At 12:53 PM 9/21/2006, Zina Karapetyan wrote:

>I have a file with over a 100 variables named Q101_ofcsp, Q102_ofceq, >Q103_clean, Q107_cereq, Q108_load, Q109_oppor, Q110_descr, etc. I need >to get rid of the QXXX_ part for every variable; that is to rename >Q101_ofcsp to ofcsp, etc. Is there a way to do this in SPSS besides >using RENAME VARIABLES? Any help would be greatly appreciated.

"Is there a way to do this in SPSS besides using RENAME VARIABLES?" No, in syntax there isn't; either RENAME VARIABLES, or RENAME= on a SAVE, GET, ADD FILES, or MATCH FILES. The question is (or, it may be), can you generate those 100-odd RENAME specifications (like "Q110_descr=descr") without writing them?

See http://www.spsstools.net/Syntax/LabelsAndVariableNames/ChangeCharacterAtBeginningOfEachVarNames.txt which does almost exactly what you want. It uses FLIP to get the existing list of variables; I think that loses the string variables, though.

Two other ways: if you have OMS (was that SPSS 12?), you can use it to get the data dictionary (the list of variables), and generate the RENAME specifications from it. See my posting "Data dictionary in SPSS", Wed, 6 Sep 2006 13:30:05 -0400. That keeps all variables.

Or, if you have SPSS 14+, Python code (BEGIN PROGRAM/ END PROGRAM) has direct access to the data dictionary with the variable namse. It has string functions that are plenty good enough to break the name into pieces and build the RENAME statement; and can run the result directly, using its spss.submit function.

Post again, if this isn't enough information.

A thought about WHETHER to do it: It looks like the prefix "QXXX_" is something like a question number from a questionnaire; the suffix is mnemonic, descriptive of the question; and you want to keep just the mnemonic part.

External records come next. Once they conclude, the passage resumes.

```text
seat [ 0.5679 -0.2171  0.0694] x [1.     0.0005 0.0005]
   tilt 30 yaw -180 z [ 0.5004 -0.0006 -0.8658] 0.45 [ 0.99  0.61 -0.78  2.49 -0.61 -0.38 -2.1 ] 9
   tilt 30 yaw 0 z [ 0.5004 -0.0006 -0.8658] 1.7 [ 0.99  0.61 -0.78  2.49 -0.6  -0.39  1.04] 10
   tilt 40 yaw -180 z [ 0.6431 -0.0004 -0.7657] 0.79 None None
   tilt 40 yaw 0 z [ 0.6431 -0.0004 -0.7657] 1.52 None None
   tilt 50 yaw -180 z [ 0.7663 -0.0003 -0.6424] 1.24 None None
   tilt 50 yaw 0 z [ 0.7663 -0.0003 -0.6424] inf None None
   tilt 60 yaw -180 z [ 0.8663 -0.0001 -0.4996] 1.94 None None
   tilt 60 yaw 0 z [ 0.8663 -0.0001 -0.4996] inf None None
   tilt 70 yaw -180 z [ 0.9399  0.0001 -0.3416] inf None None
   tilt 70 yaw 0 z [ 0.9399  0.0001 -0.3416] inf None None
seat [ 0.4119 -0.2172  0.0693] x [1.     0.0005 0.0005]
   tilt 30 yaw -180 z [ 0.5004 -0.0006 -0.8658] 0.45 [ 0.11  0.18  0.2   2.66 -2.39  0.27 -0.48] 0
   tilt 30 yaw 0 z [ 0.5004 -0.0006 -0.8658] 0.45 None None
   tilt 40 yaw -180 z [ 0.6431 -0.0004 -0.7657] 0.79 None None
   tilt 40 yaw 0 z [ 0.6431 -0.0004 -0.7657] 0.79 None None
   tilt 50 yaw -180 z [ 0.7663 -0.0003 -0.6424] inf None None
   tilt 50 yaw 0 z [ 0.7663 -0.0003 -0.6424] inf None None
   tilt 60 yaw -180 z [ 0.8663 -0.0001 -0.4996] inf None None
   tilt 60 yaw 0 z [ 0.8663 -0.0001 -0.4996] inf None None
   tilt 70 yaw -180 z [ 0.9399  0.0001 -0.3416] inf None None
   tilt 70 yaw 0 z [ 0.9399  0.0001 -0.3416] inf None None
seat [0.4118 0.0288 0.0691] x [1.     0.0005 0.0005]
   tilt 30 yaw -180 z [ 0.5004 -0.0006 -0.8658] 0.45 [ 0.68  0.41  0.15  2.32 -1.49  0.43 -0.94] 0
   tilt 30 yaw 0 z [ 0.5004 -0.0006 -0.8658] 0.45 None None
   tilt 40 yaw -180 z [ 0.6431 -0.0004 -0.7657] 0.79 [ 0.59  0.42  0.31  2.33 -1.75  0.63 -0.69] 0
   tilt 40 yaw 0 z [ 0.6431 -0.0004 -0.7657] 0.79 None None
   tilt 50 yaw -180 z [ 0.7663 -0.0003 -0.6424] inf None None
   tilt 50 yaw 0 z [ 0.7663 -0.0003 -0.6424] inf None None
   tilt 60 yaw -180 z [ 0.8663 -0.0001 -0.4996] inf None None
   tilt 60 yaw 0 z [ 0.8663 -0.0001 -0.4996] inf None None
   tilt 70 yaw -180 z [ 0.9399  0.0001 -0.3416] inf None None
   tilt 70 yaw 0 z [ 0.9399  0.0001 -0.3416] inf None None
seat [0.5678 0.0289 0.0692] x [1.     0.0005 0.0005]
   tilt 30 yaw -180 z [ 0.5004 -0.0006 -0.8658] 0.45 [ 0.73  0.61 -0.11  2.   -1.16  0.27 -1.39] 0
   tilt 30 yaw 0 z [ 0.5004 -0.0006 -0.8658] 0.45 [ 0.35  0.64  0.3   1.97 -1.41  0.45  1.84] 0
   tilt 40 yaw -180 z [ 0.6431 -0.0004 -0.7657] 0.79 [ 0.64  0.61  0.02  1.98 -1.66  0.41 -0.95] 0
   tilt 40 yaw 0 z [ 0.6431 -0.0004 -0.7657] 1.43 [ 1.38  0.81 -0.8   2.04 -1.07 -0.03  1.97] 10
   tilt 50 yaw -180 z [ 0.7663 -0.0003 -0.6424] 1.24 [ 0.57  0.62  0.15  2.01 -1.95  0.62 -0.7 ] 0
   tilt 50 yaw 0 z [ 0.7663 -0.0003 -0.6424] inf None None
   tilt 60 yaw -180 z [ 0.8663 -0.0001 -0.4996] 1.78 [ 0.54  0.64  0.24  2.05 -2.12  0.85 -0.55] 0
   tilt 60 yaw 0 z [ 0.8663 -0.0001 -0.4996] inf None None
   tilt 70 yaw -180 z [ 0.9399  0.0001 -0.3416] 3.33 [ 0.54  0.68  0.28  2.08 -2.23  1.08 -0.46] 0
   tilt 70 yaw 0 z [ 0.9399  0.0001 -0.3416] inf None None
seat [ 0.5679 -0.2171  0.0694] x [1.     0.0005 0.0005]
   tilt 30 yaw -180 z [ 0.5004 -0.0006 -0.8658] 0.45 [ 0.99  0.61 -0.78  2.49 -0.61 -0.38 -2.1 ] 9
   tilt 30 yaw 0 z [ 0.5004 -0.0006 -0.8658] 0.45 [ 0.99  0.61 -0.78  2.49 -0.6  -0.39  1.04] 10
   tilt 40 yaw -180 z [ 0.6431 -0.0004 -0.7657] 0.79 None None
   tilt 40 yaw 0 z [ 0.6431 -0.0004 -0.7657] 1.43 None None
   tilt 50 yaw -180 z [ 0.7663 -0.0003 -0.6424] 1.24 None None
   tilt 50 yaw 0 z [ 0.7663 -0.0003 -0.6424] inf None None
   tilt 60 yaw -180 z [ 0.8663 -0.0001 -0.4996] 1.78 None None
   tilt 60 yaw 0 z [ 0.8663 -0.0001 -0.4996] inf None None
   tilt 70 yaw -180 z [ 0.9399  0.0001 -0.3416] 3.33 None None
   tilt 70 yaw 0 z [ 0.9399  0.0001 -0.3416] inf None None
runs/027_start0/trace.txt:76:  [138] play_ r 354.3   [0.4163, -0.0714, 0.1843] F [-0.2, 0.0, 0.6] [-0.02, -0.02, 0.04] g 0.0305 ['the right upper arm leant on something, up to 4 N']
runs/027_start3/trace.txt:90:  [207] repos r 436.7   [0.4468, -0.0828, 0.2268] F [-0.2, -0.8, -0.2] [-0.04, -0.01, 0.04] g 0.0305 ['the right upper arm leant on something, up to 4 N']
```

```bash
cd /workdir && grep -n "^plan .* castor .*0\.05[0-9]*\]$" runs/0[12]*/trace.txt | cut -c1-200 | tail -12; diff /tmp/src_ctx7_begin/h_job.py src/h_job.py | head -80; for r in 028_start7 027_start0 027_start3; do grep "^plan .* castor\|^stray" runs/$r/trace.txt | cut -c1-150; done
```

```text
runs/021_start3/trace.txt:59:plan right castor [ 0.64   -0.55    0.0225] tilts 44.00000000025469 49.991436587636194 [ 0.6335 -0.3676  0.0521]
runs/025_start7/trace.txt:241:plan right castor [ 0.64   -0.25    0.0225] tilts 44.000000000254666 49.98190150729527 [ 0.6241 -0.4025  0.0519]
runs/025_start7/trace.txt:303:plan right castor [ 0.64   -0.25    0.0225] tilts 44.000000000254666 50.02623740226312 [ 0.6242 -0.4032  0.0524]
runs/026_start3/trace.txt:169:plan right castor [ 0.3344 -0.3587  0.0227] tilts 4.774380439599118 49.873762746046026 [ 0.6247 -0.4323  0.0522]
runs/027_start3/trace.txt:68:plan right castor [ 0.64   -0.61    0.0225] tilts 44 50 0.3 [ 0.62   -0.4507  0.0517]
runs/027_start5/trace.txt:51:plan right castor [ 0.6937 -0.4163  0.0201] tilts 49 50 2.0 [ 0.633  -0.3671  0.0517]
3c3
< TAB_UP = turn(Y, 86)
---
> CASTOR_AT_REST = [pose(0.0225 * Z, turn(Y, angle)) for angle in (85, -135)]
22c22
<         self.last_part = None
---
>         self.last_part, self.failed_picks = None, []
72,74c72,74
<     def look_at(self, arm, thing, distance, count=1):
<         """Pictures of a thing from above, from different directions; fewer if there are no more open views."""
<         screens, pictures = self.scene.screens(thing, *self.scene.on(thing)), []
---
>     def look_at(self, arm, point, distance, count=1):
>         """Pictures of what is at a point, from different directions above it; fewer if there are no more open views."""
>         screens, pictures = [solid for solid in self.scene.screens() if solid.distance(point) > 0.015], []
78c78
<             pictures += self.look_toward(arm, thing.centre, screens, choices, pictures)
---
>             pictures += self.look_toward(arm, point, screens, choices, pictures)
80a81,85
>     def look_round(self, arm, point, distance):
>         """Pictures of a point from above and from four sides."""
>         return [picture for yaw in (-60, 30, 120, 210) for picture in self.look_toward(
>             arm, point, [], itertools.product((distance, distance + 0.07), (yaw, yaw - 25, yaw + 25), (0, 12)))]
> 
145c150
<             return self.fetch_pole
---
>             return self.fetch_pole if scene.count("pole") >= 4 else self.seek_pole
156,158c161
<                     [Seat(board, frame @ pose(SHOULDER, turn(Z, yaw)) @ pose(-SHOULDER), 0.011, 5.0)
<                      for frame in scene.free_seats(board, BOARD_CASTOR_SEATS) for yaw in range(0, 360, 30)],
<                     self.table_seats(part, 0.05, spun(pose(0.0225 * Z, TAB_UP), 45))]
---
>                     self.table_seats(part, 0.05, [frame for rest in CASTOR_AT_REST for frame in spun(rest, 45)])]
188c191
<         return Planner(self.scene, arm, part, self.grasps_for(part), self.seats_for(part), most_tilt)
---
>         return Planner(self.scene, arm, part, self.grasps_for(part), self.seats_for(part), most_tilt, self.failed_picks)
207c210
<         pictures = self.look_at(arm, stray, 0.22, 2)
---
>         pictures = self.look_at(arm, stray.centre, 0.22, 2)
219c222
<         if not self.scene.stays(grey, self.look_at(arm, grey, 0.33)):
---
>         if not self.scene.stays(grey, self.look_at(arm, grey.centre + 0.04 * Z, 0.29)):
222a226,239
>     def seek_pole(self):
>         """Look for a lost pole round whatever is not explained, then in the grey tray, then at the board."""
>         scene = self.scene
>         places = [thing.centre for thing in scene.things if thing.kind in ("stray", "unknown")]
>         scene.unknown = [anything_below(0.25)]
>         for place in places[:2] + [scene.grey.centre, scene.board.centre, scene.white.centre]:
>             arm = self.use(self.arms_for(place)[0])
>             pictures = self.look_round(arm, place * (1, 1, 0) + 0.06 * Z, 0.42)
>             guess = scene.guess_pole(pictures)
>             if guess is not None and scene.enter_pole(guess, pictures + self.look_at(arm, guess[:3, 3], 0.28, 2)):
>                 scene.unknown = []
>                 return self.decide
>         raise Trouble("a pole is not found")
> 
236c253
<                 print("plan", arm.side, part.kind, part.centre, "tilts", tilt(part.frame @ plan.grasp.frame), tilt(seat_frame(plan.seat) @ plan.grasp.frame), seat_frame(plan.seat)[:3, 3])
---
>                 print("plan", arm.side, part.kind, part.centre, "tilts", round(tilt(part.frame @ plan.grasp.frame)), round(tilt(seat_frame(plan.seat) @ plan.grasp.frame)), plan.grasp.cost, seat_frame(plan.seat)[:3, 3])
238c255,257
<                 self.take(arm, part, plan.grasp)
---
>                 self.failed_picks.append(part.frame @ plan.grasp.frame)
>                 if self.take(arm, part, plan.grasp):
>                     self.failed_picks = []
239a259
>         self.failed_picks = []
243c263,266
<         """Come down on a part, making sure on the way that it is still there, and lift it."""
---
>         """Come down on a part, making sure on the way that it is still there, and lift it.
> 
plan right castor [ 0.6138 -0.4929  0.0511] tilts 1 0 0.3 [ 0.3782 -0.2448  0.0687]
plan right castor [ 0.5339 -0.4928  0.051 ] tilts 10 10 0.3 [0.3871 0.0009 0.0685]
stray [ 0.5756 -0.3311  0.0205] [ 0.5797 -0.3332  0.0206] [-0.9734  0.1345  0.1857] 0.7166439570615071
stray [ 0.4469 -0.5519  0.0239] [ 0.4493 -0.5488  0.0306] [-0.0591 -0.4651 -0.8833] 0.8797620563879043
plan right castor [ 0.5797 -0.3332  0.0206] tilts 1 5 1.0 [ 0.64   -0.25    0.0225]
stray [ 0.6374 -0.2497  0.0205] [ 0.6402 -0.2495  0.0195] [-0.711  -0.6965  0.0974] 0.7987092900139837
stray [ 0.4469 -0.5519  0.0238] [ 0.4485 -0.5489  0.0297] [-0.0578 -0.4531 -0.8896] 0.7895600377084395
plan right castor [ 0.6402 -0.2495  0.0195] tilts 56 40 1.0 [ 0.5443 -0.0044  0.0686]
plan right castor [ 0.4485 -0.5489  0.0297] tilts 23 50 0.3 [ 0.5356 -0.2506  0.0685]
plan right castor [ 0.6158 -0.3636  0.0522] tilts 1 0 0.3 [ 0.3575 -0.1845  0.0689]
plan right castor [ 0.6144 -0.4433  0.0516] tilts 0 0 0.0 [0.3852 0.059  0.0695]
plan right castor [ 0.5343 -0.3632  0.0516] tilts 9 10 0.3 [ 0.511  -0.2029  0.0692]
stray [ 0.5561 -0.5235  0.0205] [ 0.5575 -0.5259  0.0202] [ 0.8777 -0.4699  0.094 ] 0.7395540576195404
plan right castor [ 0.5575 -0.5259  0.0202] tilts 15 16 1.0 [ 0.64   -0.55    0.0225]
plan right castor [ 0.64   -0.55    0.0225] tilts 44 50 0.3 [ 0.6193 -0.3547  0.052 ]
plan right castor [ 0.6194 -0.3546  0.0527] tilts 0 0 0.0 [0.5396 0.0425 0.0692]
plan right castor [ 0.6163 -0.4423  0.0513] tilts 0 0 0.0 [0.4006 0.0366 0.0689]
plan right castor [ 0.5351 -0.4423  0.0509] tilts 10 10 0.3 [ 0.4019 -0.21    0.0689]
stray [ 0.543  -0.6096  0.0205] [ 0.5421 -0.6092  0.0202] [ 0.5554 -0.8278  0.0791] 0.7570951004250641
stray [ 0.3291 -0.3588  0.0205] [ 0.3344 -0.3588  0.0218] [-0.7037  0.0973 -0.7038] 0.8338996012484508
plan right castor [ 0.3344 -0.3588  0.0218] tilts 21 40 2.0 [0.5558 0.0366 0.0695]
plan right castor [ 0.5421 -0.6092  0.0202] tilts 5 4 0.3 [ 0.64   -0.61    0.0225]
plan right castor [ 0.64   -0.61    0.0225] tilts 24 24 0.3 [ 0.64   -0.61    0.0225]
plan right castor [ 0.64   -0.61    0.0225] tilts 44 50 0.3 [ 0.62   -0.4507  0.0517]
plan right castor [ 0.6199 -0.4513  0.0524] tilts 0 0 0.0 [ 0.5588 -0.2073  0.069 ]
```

A lot of us, when we've a dataset with a lot of variables (100 is a lot), prefer non-mnemonic variable names like "Q110". First, "Q110" makes it clear where the variable is in the dataset, and in what context it arises. (What were the adjacent questions? What section of the questionnaire was it?) Second, "Q110" will often be easier to remember, because there are usually several equally plausible 'mnemonic' names: "descr"? "descrip"? "item_dsc"? (Long names makes this worse, not better.) I'd consider stripping the other way: Strip "Q110_descr" to "Q110", with "descr" in the variable label.